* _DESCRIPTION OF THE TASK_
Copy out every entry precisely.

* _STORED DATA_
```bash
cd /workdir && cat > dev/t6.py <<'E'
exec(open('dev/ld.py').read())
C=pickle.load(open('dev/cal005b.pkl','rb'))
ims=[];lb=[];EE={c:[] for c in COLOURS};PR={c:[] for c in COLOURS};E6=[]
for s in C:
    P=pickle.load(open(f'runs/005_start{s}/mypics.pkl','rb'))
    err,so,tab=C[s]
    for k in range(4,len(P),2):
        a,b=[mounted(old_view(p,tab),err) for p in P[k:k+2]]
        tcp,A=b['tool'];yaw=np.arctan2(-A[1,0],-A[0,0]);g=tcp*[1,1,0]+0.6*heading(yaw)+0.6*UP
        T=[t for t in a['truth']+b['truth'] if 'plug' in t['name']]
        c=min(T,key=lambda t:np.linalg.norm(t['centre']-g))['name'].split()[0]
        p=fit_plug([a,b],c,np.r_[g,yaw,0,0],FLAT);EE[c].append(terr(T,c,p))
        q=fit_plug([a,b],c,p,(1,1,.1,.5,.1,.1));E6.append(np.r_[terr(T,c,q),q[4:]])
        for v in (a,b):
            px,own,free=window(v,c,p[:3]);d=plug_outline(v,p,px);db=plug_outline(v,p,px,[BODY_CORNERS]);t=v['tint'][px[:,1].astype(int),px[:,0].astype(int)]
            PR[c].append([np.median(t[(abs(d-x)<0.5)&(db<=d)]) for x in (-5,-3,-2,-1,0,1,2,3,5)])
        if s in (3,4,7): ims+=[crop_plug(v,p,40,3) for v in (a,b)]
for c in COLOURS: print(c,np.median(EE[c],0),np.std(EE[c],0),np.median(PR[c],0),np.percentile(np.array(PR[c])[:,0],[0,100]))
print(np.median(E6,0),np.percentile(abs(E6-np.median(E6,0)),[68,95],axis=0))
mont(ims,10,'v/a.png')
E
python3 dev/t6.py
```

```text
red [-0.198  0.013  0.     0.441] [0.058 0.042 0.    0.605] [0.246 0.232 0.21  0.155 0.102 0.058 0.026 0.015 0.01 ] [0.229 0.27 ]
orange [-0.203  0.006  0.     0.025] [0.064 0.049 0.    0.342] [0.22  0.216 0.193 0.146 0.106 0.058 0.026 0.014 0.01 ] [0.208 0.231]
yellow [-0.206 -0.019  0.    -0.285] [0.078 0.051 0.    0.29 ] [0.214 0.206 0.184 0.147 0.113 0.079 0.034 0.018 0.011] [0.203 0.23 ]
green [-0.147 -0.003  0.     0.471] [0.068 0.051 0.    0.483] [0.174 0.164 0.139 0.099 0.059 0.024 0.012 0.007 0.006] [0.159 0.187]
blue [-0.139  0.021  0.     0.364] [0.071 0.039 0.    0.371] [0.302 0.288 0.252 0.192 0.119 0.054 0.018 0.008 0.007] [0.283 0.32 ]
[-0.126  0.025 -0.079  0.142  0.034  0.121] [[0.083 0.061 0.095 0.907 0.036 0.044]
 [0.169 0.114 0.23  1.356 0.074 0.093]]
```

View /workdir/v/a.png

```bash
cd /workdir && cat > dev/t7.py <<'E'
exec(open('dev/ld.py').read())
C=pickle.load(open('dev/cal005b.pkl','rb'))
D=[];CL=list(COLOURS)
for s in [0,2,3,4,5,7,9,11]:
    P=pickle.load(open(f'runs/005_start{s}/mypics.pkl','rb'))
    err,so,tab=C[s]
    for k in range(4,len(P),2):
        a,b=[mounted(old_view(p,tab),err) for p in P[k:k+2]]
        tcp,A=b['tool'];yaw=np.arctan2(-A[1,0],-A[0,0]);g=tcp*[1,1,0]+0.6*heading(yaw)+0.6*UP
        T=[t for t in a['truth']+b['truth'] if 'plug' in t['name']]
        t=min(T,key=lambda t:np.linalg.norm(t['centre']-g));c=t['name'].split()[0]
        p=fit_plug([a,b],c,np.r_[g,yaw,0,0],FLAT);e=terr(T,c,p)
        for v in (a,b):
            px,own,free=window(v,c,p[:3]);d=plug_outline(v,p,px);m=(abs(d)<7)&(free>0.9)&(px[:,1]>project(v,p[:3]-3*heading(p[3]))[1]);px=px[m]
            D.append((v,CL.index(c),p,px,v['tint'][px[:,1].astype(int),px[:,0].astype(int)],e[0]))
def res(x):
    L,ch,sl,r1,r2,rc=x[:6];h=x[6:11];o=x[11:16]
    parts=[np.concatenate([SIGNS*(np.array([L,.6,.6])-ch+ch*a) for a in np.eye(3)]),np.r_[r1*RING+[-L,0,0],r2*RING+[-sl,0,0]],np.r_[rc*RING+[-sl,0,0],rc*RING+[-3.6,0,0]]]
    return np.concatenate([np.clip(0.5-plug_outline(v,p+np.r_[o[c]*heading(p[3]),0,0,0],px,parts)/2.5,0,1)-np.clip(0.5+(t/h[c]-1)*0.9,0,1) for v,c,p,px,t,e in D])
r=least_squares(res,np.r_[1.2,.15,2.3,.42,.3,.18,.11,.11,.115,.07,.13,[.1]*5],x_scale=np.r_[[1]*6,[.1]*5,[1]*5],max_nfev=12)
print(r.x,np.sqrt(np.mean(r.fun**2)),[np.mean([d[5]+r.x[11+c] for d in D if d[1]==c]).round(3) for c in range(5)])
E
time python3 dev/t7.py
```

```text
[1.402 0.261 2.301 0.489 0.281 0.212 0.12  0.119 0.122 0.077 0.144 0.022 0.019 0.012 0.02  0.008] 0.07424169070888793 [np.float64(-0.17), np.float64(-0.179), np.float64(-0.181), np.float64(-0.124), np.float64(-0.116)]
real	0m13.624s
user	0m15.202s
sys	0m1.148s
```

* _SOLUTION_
```bash
cd /workdir && cat > dev/t6.py <<'E'
exec(open('dev/ld.py').read())
C=pickle.load(open('dev/cal005b.pkl','rb'))
ims=[];lb=[];EE={c:[] for c in COLOURS};PR={c:[] for c in COLOURS};E6=[]
for s in C:
    P=pickle.load(open(f'runs/005_start{s}/mypics.pkl','rb'))
    err,so,tab=C[s]
    for k in range(4,len(P),2):
        a,b=[mounted(old_view(p,tab),err) for p in P[k:k+2]]
        tcp,A=b['tool'];yaw=np.arctan2(-A[1,0],-A[0,0]);g=tcp*[1,1,0]+0.6*heading(yaw)+0.6*UP
        T=[t for t in a['truth']+b['truth'] if 'plug' in t['name']]
        c=min(T,key=lambda t:np.linalg.norm(t['centre']-g))['name'].split()[0]
        p=fit_plug([a,b],c,np.r_[g,yaw,0,0],FLAT);EE[c].append(terr(T,c,p))
        q=fit_plug([a,b],c,p,(1,1,.1,.5,.1,.1));E6.append(np.r_[terr(T,c,q),q[4:]])
        for v in (a,b):
            px,own,free=window(v,c,p[:3]);d=plug_outline(v,p,px);db=plug_outline(v,p,px,[BODY_CORNERS]);t=v['tint'][px[:,1].astype(int),px[:,0].astype(int)]
            PR[c].append([np.median(t[(abs(d-x)<0.5)&(db<=d)]) for x in (-5,-3,-2,-1,0,1,2,3,5)])
        if s in (3,4,7): ims+=[crop_plug(v,p,40,3) for v in (a,b)]
for c in COLOURS: print(c,np.median(EE[c],0),np.std(EE[c],0),np.median(PR[c],0),np.percentile(np.array(PR[c])[:,0],[0,100]))
print(np.median(E6,0),np.percentile(abs(E6-np.median(E6,0)),[68,95],axis=0))
mont(ims,10,'v/a.png')
E
python3 dev/t6.py
```

```text
red [-0.198  0.013  0.     0.441] [0.058 0.042 0.    0.605] [0.246 0.232 0.21  0.155 0.102 0.058 0.026 0.015 0.01 ] [0.229 0.27 ]
orange [-0.203  0.006  0.     0.025] [0.064 0.049 0.    0.342] [0.22  0.216 0.193 0.146 0.106 0.058 0.026 0.014 0.01 ] [0.208 0.231]
yellow [-0.206 -0.019  0.    -0.285] [0.078 0.051 0.    0.29 ] [0.214 0.206 0.184 0.147 0.113 0.079 0.034 0.018 0.011] [0.203 0.23 ]
green [-0.147 -0.003  0.     0.471] [0.068 0.051 0.    0.483] [0.174 0.164 0.139 0.099 0.059 0.024 0.012 0.007 0.006] [0.159 0.187]
blue [-0.139  0.021  0.     0.364] [0.071 0.039 0.    0.371] [0.302 0.288 0.252 0.192 0.119 0.054 0.018 0.008 0.007] [0.283 0.32 ]
[-0.126  0.025 -0.079  0.142  0.034  0.121] [[0.083 0.061 0.095 0.907 0.036 0.044]
 [0.169 0.114 0.23  1.356 0.074 0.093]]
```

View /workdir/v/a.png

```bash
cd /workdir && cat > dev/t7.py <<'E'
exec(open('dev/ld.py').read())
C=pickle.load(open('dev/cal005b.pkl','rb'))
D=[];CL=list(COLOURS)
for s in [0,2,3,4,5,7,9,11]:
    P=pickle.load(open(f'runs/005_start{s}/mypics.pkl','rb'))
    err,so,tab=C[s]
    for k in range(4,len(P),2):
        a,b=[mounted(old_view(p,tab),err) for p in P[k:k+2]]
        tcp,A=b['tool'];yaw=np.arctan2(-A[1,0],-A[0,0]);g=tcp*[1,1,0]+0.6*heading(yaw)+0.6*UP
        T=[t for t in a['truth']+b['truth'] if 'plug' in t['name']]
        t=min(T,key=lambda t:np.linalg.norm(t['centre']-g));c=t['name'].split()[0]
        p=fit_plug([a,b],c,np.r_[g,yaw,0,0],FLAT);e=terr(T,c,p)
        for v in (a,b):
            px,own,free=window(v,c,p[:3]);d=plug_outline(v,p,px);m=(abs(d)<7)&(free>0.9)&(px[:,1]>project(v,p[:3]-3*heading(p[3]))[1]);px=px[m]
            D.append((v,CL.index(c),p,px,v['tint'][px[:,1].astype(int),px[:,0].astype(int)],e[0]))
def res(x):
    L,ch,sl,r1,r2,rc=x[:6];h=x[6:11];o=x[11:16]
    parts=[np.concatenate([SIGNS*(np.array([L,.6,.6])-ch+ch*a) for a in np.eye(3)]),np.r_[r1*RING+[-L,0,0],r2*RING+[-sl,0,0]],np.r_[rc*RING+[-sl,0,0],rc*RING+[-3.6,0,0]]]
    return np.concatenate([np.clip(0.5-plug_outline(v,p+np.r_[o[c]*heading(p[3]),0,0,0],px,parts)/2.5,0,1)-np.clip(0.5+(t/h[c]-1)*0.9,0,1) for v,c,p,px,t,e in D])
r=least_squares(res,np.r_[1.2,.15,2.3,.42,.3,.18,.11,.11,.115,.07,.13,[.1]*5],x_scale=np.r_[[1]*6,[.1]*5,[1]*5],max_nfev=12)
print(r.x,np.sqrt(np.mean(r.fun**2)),[np.mean([d[5]+r.x[11+c] for d in D if d[1]==c]).round(3) for c in range(5)])
E
time python3 dev/t7.py
```

```text
[1.402 0.261 2.301 0.489 0.281 0.212 0.12  0.119 0.122 0.077 0.144 0.022 0.019 0.012 0.02  0.008] 0.07424169070888793 [np.float64(-0.17), np.float64(-0.179), np.float64(-0.181), np.float64(-0.124), np.float64(-0.116)]
real	0m13.624s
user	0m15.202s
sys	0m1.148s
```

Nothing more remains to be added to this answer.